You can reduce the problem by reducing the step size, so it takes longer for the errors to become apparent. If you are not doing this in real time, you can use a dynamic step size which reduces if two or more bodies are very close.
One thing I do with these kinds of simulations is "re-normalise" after each step to make the total energy the same. The sum of gravitational plus kinetic energy for the system as a whole should be a constant (conservation of energy). Work out the total energy after each step, and then scale all the object speeds by a constant amount to keep the total energy a constant. This at least keeps the output looking more plausible. Without this scaling, a tiny amount of energy is either added to or removed from the system after each step, and orbits tend to blow up to infinity or spiral into the sun.

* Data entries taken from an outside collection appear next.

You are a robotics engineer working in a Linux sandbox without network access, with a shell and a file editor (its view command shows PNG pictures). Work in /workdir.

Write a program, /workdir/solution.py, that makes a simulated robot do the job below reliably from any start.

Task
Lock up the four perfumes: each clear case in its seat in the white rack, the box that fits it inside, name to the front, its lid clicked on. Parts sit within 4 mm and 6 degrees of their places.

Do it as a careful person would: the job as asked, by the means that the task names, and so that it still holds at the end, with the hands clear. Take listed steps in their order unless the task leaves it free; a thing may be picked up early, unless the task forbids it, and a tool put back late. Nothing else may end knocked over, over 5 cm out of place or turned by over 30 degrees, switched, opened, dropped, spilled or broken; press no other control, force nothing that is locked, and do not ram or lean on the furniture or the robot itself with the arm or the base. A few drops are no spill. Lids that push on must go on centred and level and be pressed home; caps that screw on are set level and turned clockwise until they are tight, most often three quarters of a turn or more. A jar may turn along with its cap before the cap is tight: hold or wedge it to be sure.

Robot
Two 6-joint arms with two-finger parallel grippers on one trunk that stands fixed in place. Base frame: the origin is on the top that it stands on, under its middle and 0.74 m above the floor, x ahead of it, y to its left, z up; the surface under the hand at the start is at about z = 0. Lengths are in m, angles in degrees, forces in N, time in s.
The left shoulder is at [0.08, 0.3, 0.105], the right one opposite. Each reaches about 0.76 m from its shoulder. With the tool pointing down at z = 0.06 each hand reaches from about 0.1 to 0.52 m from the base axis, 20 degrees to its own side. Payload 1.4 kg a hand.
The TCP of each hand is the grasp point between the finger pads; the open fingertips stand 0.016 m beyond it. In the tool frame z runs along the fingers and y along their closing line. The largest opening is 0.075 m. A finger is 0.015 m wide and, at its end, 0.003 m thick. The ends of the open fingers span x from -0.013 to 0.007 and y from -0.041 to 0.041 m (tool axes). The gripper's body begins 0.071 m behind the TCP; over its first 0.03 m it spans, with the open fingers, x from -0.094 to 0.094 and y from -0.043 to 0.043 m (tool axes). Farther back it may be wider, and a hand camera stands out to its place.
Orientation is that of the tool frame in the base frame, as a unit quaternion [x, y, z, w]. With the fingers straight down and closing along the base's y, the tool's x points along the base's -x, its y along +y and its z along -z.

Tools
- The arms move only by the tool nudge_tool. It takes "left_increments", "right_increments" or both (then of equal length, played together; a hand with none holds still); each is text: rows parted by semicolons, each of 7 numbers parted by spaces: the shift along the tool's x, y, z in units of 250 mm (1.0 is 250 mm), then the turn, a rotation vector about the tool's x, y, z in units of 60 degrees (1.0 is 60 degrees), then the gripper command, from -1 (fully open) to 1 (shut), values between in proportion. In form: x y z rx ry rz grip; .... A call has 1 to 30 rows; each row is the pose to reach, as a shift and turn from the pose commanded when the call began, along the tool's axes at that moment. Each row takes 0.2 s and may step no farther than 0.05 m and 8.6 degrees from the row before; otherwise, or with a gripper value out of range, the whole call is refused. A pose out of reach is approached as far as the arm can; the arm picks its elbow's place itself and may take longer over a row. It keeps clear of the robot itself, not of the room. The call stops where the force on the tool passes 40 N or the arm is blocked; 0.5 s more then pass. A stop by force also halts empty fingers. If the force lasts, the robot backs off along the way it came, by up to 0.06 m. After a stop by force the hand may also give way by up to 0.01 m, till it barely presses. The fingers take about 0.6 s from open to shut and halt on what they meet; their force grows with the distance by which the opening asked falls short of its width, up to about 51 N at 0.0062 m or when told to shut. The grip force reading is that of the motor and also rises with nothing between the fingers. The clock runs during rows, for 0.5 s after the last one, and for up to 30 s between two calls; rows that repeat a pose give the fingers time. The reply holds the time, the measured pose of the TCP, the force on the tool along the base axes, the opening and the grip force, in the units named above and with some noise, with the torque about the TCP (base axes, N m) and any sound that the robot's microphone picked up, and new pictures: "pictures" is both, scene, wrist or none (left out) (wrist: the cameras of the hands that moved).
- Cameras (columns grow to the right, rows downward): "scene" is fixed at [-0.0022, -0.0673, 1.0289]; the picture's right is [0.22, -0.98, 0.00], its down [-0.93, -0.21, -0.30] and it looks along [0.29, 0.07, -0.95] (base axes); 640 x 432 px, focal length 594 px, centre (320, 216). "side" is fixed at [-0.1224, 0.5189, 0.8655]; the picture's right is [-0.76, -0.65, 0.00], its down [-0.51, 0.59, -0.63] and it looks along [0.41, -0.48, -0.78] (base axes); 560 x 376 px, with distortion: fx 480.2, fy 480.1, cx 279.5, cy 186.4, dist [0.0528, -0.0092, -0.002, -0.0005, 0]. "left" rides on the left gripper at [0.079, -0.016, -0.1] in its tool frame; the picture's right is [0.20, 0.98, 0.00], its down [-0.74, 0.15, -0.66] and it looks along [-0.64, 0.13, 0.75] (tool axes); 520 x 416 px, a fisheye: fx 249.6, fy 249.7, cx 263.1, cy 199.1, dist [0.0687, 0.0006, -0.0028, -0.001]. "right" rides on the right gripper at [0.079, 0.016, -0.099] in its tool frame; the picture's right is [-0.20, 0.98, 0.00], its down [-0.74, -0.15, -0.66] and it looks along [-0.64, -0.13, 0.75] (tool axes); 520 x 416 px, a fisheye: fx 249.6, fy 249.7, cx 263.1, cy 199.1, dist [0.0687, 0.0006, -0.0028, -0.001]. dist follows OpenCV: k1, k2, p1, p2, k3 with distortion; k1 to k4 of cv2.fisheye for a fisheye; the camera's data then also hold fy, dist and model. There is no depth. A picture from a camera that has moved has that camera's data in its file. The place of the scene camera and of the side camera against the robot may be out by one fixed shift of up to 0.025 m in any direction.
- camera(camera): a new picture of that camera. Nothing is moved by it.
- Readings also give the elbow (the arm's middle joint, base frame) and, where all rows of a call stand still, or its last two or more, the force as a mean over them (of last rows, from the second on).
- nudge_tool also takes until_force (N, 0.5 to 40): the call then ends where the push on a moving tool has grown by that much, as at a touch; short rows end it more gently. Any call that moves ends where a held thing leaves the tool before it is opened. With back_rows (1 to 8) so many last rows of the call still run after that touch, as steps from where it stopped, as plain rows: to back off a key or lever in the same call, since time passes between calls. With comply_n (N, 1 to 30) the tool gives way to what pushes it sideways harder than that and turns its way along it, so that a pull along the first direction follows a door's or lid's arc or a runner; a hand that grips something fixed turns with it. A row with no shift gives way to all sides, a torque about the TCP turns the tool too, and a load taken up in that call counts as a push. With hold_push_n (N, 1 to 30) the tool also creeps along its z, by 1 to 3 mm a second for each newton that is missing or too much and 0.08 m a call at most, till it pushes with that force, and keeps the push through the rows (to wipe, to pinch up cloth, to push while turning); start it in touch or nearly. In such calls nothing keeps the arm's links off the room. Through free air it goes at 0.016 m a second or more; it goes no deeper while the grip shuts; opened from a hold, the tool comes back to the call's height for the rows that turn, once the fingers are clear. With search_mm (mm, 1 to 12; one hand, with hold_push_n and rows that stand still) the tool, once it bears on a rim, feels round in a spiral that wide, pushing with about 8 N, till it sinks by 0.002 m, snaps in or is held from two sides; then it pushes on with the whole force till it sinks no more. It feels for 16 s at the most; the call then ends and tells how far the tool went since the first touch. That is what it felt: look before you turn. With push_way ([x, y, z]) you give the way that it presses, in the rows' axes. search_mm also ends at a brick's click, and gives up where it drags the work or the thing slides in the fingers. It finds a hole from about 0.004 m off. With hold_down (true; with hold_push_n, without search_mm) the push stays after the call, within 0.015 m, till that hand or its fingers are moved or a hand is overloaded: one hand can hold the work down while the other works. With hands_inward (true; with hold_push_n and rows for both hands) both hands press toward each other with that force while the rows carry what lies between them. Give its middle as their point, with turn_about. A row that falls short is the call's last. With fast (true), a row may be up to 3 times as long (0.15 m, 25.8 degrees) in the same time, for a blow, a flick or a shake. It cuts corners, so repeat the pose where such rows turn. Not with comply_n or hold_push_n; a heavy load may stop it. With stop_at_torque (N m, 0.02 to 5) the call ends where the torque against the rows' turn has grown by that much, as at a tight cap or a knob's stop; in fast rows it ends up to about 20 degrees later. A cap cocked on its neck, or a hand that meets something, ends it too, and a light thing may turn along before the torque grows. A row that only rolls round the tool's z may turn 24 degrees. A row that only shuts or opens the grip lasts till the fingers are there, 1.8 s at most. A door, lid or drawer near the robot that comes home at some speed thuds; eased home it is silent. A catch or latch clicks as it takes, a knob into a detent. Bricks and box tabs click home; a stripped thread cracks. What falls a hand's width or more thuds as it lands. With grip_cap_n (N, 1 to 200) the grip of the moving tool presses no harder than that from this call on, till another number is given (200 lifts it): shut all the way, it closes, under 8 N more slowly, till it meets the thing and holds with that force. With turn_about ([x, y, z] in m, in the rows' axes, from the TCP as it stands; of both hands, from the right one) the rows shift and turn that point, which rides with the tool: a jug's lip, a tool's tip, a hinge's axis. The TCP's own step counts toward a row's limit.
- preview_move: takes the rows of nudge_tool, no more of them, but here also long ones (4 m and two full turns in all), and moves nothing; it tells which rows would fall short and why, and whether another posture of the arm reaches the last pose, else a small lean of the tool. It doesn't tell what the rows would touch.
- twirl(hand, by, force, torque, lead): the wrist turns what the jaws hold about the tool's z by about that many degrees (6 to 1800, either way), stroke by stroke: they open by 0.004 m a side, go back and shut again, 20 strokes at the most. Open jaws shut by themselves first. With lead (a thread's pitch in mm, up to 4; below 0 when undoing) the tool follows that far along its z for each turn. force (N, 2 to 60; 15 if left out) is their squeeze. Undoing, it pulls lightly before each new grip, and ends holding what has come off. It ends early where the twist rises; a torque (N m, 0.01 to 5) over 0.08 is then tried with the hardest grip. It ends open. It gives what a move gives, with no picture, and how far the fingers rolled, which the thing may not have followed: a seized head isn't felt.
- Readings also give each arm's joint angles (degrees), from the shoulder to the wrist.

Very simple changes that will improve things (proper usage of floating point values)
Change the unit system, to use as much mantissa bits as possible. Using meters, you're doing it wrong... Use AU, as suggested above. Even better, scale things so that the solar system fits in a 1x1x1 box
Already said in an other post : your time, compute it as time = epoch_count * time_step, not by adding ! This way, you avoid accumulating errors.
When doing a summation of several values, use a high precision sum algorithm, like Kahan summmation. In python, math.fsum does it for you.
Shouldn't the force decomposition be
th = atan(b, a);
return Vector2(cos(th) * fg, sin(th) * fg)
(see http://www.physicsclassroom.com/class/vectors/Lesson-3/Resolution-of-Forces or https://fiftyexamples.readthedocs.org/en/latest/gravity.html#solution)
BTW: you take the square root to calculate the distance, but you actually need the squared distance...
Why not simplify
r = math.sqrt(a*a + b*b)
fg = (self.G * b1.m * b2.m) / pow(r, 2)
to
r2 = a*a + b*b
fg = (self.G * b1.m * b2.m) / r2
I am not sure about python, but in some cases you get more precise calculations for intermediate results (Intel CPUs support 80 bit floats, but when assigning to variables, they get truncated to 64 bit):
Floating point computation changes if stored in intermediate "double" variable
It is not quite clear in what frame of reference you have your planet coordinates and velocities. If it is in heliocentric frame (the frame of reference is tied to the Sun), then you have two options: (i) perform calculations in non-inertial frame of reference (the Sun is not motionless), (ii) convert positions and velocities into the inertial barycentric frame of reference. If your coordinates and velocities are in barycentric frame of reference, you must have coordinates and velocities for the Sun as well.